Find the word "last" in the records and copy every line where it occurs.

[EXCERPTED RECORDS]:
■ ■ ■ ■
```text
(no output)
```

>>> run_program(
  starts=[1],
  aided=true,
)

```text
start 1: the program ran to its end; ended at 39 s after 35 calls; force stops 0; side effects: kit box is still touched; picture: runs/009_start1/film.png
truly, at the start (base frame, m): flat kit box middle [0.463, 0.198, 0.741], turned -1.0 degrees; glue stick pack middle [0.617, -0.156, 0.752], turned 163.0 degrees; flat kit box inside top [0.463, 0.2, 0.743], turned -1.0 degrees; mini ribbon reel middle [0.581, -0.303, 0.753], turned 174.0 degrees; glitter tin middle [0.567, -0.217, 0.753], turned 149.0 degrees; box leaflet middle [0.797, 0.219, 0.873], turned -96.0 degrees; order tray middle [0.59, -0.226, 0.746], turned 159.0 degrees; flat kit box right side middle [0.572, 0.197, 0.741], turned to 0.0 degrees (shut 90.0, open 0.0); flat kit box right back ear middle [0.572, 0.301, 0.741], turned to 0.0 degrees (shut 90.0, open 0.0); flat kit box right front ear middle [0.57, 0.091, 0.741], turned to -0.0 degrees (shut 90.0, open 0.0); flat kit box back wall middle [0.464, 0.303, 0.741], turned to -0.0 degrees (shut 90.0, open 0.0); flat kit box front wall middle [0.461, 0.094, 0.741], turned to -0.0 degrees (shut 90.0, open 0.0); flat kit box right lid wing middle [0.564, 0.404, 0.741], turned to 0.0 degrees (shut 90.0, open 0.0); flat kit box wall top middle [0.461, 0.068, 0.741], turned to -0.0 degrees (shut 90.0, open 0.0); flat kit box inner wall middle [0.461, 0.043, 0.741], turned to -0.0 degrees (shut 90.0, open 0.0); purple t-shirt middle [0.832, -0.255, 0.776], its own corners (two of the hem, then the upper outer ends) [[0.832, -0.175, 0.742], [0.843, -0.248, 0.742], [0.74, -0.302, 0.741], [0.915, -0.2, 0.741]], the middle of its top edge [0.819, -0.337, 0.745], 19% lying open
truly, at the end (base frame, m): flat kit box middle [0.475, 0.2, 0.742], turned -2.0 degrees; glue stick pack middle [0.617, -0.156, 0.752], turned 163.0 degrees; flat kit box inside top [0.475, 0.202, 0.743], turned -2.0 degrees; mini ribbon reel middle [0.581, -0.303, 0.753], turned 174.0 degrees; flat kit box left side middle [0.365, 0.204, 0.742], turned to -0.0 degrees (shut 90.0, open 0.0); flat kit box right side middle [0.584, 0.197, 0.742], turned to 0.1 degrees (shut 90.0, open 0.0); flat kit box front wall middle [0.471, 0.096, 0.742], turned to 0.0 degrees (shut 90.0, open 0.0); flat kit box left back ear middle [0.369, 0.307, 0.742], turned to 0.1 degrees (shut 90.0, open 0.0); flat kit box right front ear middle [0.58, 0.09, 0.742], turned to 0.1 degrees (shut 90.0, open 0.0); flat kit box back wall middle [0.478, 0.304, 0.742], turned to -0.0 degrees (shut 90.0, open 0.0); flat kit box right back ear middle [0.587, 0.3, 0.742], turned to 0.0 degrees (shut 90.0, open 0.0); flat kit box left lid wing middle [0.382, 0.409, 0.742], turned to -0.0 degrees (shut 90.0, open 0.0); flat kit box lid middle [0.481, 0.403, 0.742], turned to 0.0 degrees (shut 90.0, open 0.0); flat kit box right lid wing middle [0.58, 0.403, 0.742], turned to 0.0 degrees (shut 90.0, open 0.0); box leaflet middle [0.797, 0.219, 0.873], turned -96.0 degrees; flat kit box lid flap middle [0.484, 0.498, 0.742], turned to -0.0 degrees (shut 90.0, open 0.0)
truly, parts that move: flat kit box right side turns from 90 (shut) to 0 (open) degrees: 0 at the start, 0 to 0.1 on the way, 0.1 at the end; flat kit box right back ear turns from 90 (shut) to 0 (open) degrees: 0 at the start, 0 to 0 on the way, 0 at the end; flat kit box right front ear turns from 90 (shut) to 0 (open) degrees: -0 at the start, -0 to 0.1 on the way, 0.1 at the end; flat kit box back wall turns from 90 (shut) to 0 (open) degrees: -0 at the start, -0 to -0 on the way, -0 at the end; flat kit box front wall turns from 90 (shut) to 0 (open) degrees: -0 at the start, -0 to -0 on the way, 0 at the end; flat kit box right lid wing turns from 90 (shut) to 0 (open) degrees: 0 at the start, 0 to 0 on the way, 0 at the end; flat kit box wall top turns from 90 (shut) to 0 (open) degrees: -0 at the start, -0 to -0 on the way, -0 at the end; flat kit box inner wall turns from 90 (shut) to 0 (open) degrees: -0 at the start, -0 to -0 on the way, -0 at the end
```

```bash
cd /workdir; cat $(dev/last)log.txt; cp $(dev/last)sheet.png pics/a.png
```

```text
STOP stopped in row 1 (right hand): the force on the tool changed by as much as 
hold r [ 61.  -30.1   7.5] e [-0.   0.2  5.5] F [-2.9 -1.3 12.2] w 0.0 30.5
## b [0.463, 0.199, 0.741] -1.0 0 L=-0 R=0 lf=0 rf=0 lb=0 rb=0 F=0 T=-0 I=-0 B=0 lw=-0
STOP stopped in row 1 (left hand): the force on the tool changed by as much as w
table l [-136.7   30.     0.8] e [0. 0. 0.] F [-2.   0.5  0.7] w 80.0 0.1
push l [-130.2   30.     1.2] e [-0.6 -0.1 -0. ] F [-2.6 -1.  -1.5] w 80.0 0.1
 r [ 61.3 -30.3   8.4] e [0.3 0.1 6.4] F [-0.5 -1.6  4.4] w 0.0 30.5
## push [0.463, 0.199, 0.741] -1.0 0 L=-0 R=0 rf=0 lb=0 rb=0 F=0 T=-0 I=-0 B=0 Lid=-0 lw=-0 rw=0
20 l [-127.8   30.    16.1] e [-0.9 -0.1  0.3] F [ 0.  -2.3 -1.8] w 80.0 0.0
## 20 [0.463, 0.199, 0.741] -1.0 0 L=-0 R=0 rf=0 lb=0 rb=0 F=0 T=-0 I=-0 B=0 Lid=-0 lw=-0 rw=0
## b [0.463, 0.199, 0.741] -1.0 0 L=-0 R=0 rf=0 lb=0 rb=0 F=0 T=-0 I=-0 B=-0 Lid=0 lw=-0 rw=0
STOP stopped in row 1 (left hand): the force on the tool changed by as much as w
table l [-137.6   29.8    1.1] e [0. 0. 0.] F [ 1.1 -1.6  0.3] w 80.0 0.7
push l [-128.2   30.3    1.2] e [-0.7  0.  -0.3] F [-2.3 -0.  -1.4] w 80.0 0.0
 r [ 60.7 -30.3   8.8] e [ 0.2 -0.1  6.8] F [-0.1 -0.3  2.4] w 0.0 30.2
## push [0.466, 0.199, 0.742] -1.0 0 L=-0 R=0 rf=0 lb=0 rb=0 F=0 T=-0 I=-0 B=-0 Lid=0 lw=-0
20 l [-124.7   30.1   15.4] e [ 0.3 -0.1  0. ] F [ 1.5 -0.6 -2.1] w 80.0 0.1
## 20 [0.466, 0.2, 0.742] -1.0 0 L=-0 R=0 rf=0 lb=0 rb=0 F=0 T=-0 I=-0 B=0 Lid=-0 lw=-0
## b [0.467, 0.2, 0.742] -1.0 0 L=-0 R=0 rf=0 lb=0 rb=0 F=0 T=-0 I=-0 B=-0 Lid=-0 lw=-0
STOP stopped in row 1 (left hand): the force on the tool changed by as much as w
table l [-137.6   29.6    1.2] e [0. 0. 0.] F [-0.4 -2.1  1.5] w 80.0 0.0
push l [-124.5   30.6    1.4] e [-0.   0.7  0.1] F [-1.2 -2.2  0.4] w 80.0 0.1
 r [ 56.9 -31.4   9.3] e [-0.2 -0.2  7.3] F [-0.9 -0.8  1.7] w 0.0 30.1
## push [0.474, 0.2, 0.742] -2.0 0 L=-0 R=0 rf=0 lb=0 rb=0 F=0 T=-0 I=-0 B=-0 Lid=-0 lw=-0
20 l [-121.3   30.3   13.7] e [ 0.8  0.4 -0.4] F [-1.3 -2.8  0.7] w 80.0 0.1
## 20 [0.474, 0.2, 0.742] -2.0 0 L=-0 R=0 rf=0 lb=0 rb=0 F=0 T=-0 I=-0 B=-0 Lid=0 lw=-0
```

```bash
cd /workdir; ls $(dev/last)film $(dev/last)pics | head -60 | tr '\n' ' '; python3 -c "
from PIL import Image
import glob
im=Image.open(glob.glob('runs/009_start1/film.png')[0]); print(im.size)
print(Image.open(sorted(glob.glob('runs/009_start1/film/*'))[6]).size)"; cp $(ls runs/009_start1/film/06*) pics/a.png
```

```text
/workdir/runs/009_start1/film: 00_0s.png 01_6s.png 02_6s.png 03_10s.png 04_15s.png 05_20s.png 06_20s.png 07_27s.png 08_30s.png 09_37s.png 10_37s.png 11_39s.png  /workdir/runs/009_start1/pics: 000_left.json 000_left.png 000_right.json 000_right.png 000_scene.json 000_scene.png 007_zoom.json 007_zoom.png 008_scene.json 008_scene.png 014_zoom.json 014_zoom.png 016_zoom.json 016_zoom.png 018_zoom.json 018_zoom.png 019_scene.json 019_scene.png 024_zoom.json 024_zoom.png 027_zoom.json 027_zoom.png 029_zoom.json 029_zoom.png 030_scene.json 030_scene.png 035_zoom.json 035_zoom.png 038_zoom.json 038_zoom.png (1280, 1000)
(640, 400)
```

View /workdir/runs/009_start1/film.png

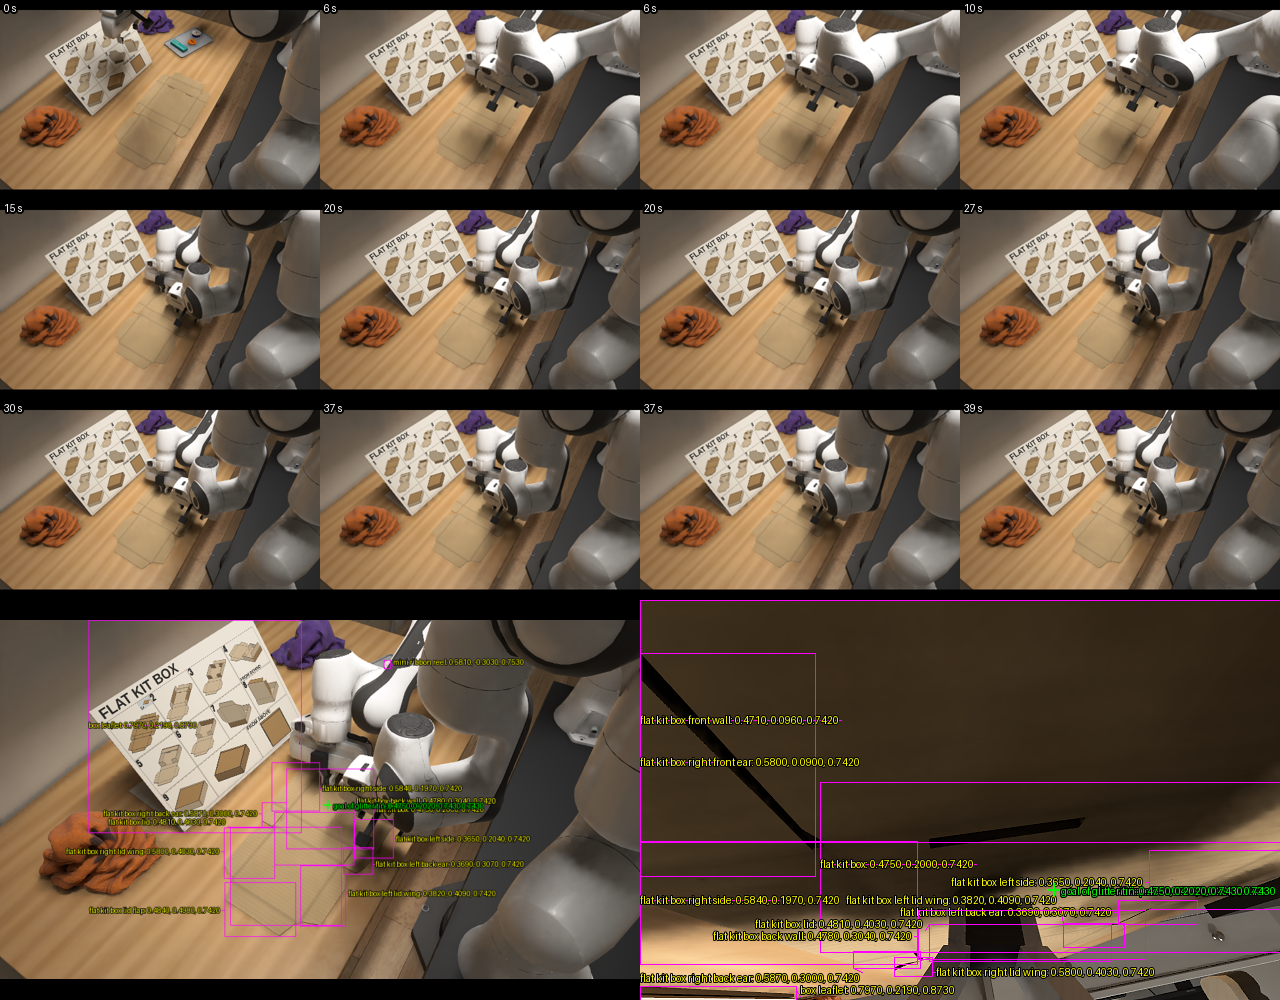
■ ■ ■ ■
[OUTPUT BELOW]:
cd /workdir; cat $(dev/last)log.txt; cp $(dev/last)sheet.png pics/a.png
cd /workdir; ls $(dev/last)film $(dev/last)pics | head -60 | tr '\n' ' '; python3 -c "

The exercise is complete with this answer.